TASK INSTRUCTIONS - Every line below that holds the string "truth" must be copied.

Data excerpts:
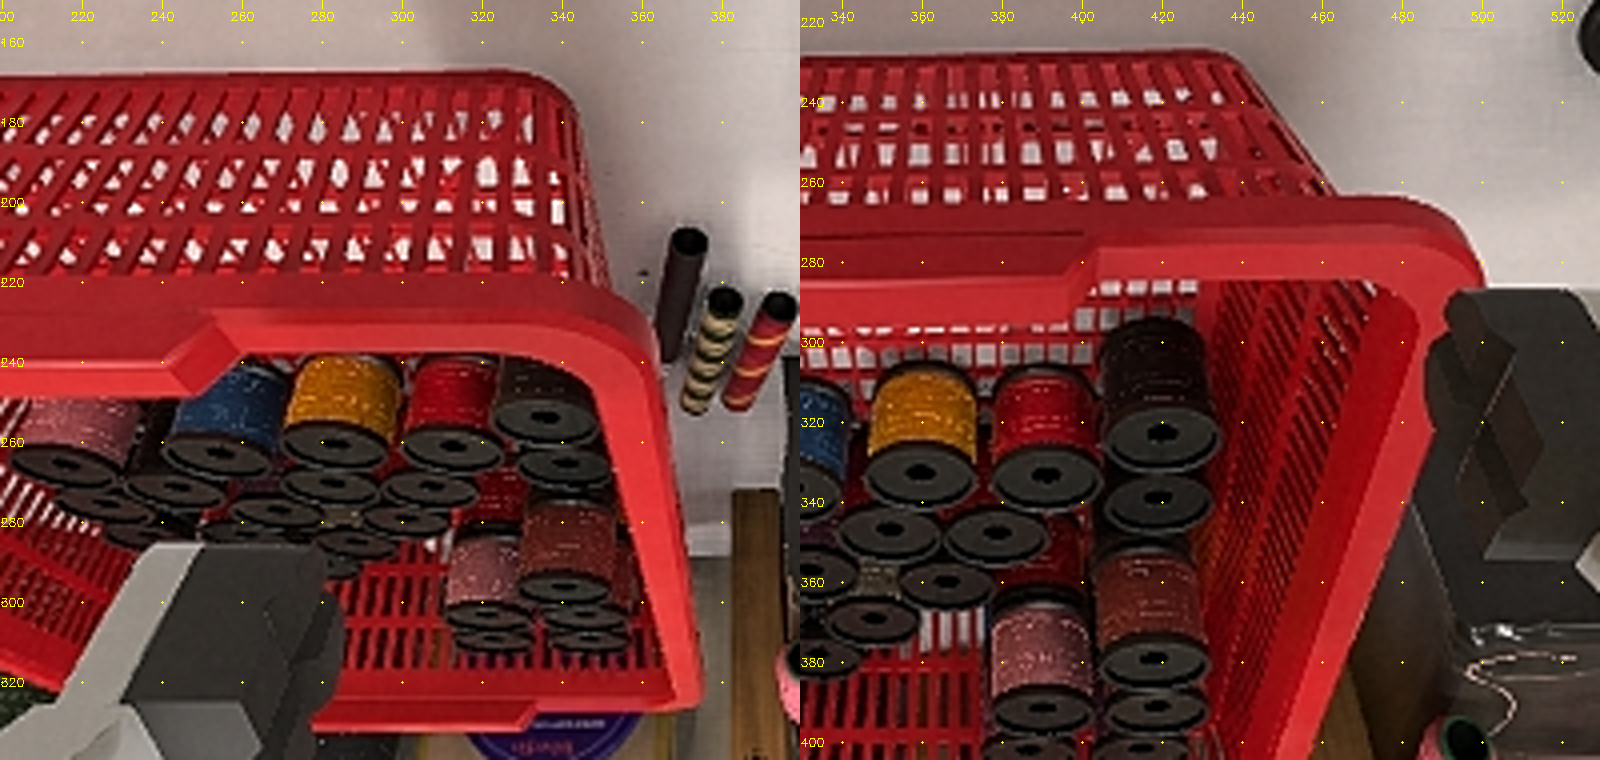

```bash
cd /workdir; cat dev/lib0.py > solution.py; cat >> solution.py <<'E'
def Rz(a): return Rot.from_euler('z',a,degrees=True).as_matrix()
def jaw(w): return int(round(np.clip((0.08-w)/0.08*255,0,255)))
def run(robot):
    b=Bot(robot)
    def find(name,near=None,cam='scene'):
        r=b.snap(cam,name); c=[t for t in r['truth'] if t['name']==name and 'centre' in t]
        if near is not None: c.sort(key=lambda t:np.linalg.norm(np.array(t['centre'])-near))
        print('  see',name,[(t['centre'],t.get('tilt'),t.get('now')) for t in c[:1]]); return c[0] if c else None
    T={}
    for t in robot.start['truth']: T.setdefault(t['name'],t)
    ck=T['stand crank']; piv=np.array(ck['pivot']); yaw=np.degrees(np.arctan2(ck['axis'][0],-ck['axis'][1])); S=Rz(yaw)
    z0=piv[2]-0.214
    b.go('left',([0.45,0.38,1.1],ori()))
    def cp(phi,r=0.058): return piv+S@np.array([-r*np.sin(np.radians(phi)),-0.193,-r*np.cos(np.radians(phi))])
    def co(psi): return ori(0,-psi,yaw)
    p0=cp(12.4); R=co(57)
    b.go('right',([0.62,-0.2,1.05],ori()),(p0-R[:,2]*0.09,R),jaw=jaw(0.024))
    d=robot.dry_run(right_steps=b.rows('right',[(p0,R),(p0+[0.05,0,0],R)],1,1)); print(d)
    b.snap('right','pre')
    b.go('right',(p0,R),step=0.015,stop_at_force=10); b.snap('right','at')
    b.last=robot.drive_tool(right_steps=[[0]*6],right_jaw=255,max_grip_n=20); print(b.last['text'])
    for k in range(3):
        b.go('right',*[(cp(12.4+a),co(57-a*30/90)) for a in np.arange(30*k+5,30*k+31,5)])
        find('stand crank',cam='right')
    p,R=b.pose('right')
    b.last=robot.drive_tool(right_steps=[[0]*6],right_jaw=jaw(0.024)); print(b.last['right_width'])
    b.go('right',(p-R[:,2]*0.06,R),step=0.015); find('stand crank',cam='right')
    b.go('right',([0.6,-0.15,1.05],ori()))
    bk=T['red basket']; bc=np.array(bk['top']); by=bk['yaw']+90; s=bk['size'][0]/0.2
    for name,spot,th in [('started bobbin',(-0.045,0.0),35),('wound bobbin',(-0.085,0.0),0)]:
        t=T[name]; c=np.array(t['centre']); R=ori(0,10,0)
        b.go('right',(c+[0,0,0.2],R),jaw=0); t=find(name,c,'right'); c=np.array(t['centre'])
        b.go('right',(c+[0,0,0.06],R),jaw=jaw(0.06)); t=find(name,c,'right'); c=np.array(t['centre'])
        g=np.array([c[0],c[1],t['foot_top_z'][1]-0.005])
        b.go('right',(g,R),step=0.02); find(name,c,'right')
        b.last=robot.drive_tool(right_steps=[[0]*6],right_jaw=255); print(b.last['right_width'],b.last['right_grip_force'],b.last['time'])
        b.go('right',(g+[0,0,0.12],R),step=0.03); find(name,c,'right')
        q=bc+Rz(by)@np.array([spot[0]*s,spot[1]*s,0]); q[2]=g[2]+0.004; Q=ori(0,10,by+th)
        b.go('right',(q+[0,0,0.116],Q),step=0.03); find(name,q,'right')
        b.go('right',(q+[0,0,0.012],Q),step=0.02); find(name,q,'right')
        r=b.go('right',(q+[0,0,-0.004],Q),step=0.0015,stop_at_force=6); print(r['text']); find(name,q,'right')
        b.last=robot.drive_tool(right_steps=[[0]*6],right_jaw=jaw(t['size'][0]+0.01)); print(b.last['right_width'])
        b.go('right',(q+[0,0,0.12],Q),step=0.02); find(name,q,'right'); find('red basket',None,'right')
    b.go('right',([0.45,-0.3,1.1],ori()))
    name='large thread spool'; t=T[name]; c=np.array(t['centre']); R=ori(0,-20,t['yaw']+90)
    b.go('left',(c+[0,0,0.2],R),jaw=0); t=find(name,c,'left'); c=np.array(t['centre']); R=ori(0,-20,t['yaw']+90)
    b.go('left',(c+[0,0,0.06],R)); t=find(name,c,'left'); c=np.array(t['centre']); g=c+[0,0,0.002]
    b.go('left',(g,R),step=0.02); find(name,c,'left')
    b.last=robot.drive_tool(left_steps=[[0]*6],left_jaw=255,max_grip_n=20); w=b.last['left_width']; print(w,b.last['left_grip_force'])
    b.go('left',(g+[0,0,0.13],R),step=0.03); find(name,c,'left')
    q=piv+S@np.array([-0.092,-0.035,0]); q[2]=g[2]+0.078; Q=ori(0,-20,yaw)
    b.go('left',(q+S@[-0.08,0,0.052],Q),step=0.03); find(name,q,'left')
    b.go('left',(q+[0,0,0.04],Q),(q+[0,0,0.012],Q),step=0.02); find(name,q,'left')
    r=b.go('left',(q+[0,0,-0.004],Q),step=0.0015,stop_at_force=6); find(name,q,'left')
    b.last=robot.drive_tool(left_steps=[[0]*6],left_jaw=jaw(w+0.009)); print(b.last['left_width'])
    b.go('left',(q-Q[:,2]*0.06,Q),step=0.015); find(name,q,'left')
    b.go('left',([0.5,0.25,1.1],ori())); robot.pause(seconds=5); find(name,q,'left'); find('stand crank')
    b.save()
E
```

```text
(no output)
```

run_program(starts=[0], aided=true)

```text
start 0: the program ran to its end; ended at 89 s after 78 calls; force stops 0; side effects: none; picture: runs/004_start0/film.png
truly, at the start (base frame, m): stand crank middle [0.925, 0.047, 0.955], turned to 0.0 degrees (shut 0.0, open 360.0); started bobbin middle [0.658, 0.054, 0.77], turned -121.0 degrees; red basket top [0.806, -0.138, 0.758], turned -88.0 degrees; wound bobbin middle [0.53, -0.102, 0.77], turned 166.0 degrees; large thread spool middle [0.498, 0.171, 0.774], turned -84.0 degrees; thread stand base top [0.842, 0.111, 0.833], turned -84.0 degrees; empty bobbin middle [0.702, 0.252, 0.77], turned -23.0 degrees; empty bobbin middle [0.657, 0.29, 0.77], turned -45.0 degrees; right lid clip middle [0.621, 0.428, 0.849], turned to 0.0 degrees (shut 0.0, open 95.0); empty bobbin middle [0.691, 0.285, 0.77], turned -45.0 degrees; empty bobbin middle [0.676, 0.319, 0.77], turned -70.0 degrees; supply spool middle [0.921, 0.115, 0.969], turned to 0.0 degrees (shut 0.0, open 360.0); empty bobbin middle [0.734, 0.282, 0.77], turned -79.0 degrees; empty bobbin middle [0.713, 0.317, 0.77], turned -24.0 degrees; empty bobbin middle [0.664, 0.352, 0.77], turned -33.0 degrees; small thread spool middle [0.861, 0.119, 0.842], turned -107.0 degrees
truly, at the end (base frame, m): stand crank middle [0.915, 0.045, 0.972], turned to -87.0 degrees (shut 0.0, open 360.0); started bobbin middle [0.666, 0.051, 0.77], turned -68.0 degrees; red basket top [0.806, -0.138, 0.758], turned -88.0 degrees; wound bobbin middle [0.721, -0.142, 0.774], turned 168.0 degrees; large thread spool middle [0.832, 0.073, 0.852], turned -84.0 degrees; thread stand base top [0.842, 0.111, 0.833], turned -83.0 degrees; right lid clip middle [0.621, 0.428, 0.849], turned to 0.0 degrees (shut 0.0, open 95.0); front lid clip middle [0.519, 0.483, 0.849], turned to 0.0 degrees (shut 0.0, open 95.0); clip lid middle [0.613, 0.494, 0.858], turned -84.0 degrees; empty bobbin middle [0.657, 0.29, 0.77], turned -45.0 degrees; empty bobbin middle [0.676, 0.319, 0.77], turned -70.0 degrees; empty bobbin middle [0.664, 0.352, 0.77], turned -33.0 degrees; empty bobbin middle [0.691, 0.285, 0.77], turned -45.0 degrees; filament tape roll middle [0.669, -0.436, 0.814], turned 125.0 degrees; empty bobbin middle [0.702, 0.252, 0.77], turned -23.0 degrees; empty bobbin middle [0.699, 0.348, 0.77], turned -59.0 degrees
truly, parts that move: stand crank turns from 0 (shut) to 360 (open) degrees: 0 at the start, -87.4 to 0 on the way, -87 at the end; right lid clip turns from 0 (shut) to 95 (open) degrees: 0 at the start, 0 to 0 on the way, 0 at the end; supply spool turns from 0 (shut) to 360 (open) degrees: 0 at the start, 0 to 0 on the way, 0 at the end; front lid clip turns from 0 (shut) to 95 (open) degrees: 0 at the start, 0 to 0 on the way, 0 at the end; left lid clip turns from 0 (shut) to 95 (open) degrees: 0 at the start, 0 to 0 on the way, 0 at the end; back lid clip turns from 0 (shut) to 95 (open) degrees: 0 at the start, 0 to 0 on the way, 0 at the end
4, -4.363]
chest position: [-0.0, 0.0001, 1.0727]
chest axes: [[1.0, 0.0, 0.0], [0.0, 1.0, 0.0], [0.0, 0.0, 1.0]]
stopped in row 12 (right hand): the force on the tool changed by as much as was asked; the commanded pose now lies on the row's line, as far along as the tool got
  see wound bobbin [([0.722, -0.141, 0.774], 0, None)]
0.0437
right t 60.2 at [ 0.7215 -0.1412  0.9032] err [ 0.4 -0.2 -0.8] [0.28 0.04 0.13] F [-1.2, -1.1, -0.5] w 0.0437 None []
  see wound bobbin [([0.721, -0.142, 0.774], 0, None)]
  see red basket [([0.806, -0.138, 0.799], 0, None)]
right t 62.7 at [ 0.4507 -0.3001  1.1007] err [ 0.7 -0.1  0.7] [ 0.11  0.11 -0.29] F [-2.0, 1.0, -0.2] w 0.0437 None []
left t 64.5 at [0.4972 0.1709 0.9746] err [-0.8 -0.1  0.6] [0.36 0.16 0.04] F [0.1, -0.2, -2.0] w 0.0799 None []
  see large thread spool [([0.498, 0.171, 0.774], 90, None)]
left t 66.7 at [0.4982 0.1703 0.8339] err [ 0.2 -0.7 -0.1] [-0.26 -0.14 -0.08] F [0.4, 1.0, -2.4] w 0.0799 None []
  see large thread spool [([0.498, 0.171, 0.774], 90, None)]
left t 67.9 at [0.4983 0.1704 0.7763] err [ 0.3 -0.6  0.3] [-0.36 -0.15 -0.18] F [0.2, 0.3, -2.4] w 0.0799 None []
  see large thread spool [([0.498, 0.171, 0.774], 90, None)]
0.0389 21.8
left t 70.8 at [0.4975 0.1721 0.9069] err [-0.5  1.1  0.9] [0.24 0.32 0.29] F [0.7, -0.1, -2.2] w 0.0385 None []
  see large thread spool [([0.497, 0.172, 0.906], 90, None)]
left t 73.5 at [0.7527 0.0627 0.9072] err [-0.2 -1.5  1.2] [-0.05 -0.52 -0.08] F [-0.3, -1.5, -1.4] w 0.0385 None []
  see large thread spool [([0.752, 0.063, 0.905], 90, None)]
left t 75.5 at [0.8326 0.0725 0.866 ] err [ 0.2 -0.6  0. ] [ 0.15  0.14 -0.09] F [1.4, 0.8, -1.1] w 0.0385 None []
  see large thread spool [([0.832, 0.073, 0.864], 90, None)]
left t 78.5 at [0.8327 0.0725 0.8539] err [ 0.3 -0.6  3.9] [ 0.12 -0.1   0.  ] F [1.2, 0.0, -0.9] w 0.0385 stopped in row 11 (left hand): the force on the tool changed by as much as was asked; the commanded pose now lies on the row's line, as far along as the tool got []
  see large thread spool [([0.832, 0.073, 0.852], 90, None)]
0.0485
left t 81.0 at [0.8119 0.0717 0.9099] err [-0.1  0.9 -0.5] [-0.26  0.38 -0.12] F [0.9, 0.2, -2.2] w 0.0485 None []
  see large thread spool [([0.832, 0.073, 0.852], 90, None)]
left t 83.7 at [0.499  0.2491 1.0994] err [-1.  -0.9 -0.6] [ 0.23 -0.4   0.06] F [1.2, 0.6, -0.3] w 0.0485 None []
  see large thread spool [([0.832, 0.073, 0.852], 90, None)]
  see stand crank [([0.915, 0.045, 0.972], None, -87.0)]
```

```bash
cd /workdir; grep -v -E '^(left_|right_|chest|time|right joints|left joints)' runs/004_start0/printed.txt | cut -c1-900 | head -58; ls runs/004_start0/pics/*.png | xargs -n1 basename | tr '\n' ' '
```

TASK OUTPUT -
        r=b.snap(cam,name); c=[t for t in r['truth'] if t['name']==name and 'centre' in t]
    for t in robot.start['truth']: T.setdefault(t['name'],t)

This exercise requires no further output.